Reinvent the wheel, not the road…

For every cliché there a grain of truth and a seed of doubt.(1) First, why is this advice given and knowing that, when can you go against it? Now, let’s talk about what in this example is “the road.”

Where the rubber meets the road

When I am developing a product, I am developing that product. Any work done on tools and infrastructure beyond it takes away from my core objective. Following this analogy, the “road” is a common infrastructure developed and maintained by many; meaning that it will be a fit environment for running our tires along. We can focus on making the best tire, not worrying about potholes.

When the road doesn’t go where you need…

In 98%(2) of software development practices, the existing infrastructure will take you all the way to your goal.(3) The primary objective here should be to triage the tool chain. Ask what functionality…
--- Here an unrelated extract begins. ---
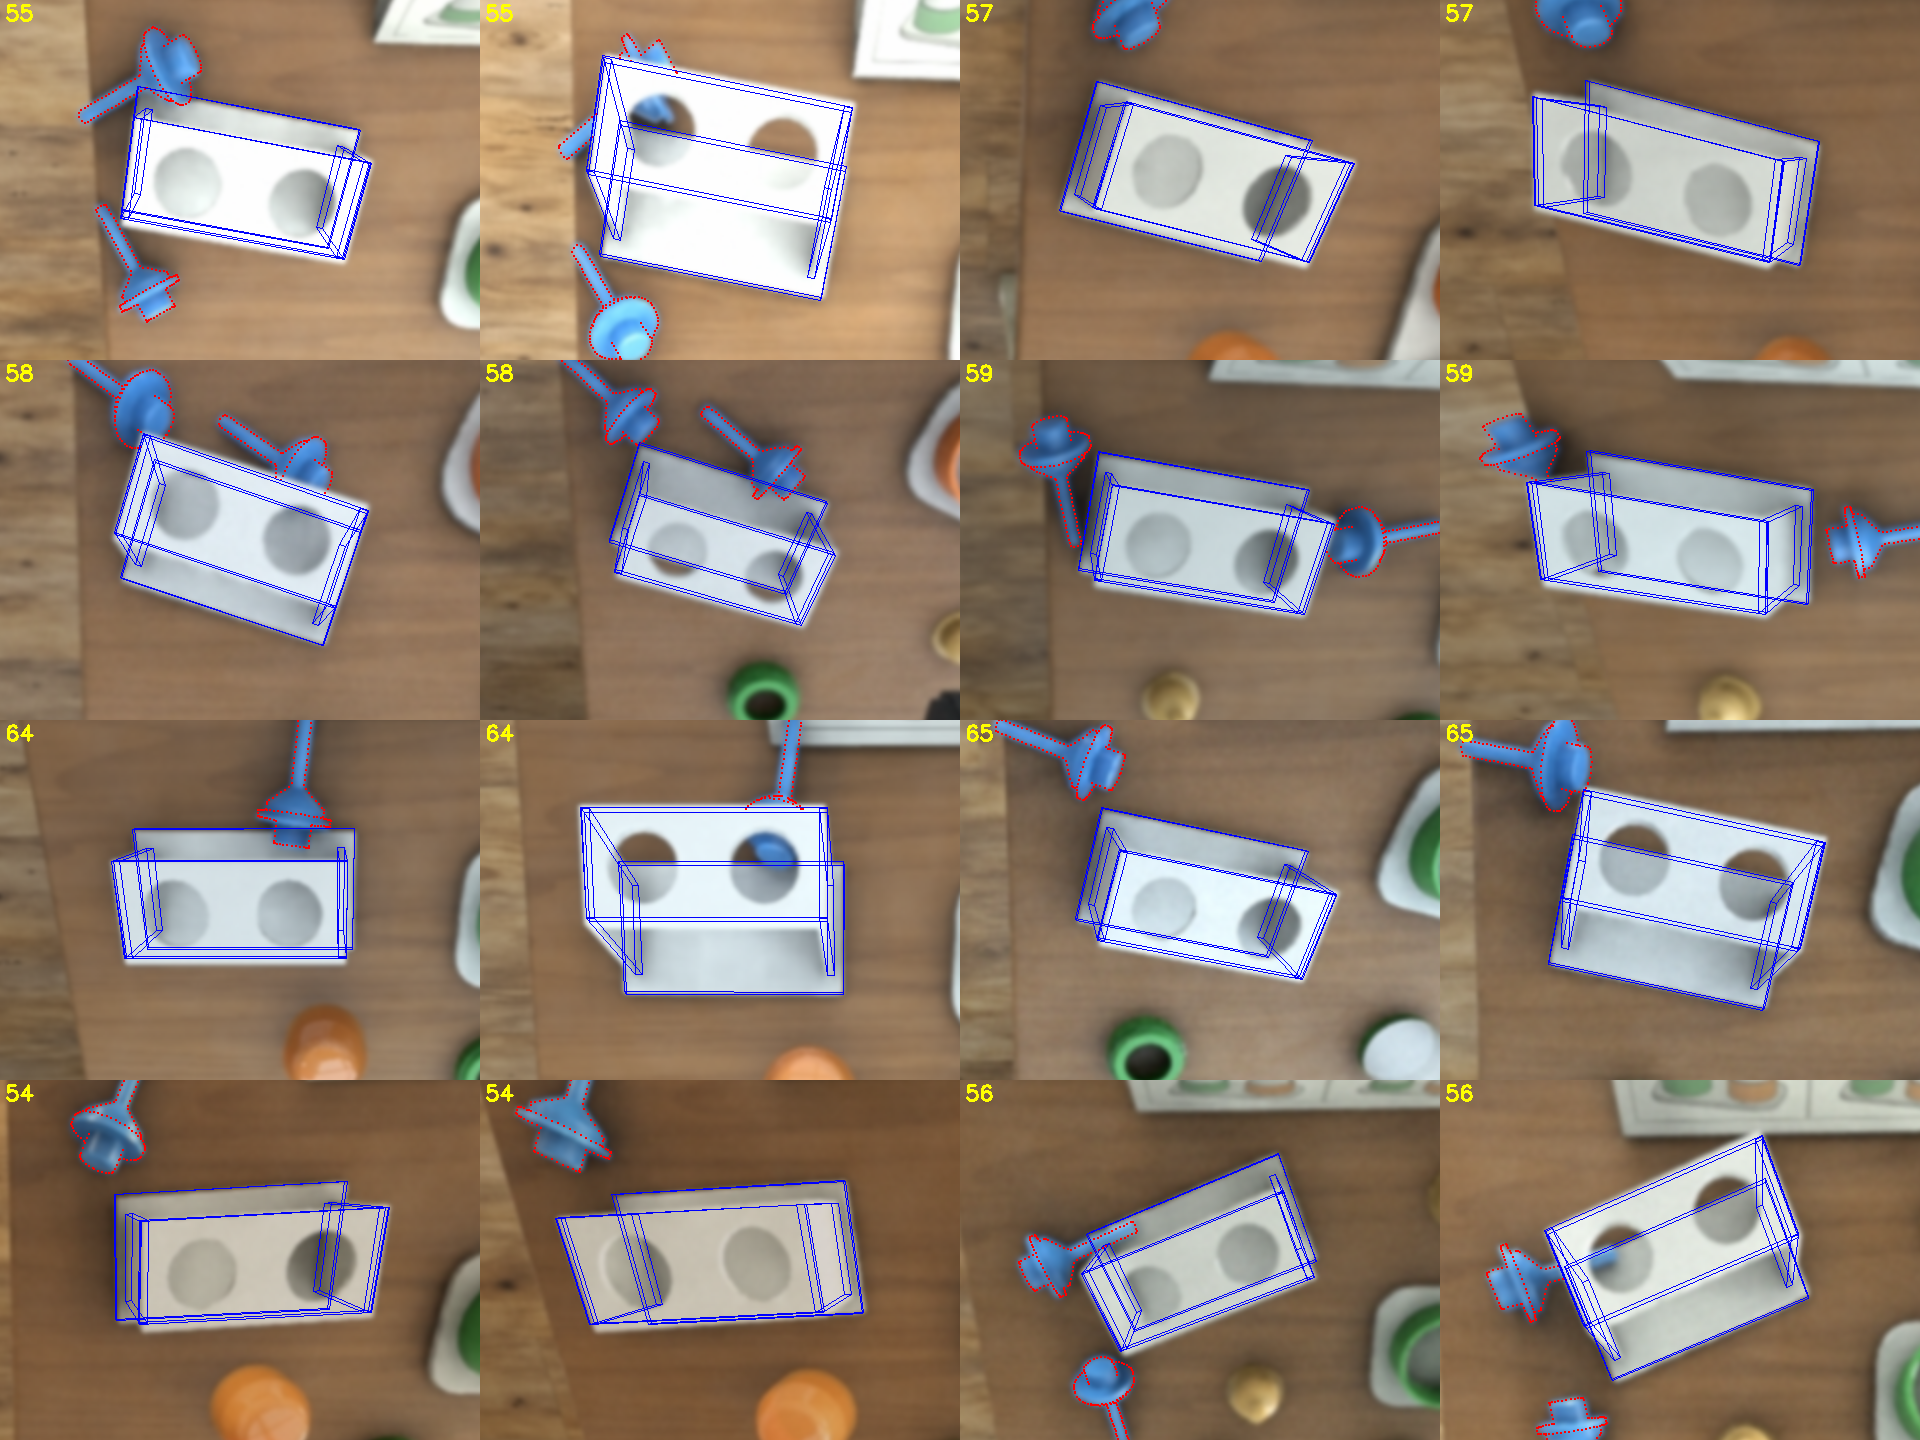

  • … is sufficient: for these portions to use-as-is
  • … is near: see if existing work arounds and extensions exist
  • … is missing: determine if the functionality is truly needed and if so implement extensions to the existing tools

Popping wheelies

Joy and job satisfaction comes from those times when for good and just reasons you do re-invent the wheel. Today I’m here to say, let us do it one wheel at a time until the world turns around new.

Footnotes

  1. You could say that in doubting this you are going against the grain.
  2. In the 2% case, you should milk it for all it is worth.
  3. Mind you, I look at this photo and think “If I were the road runner I would paint something on here and run right through.”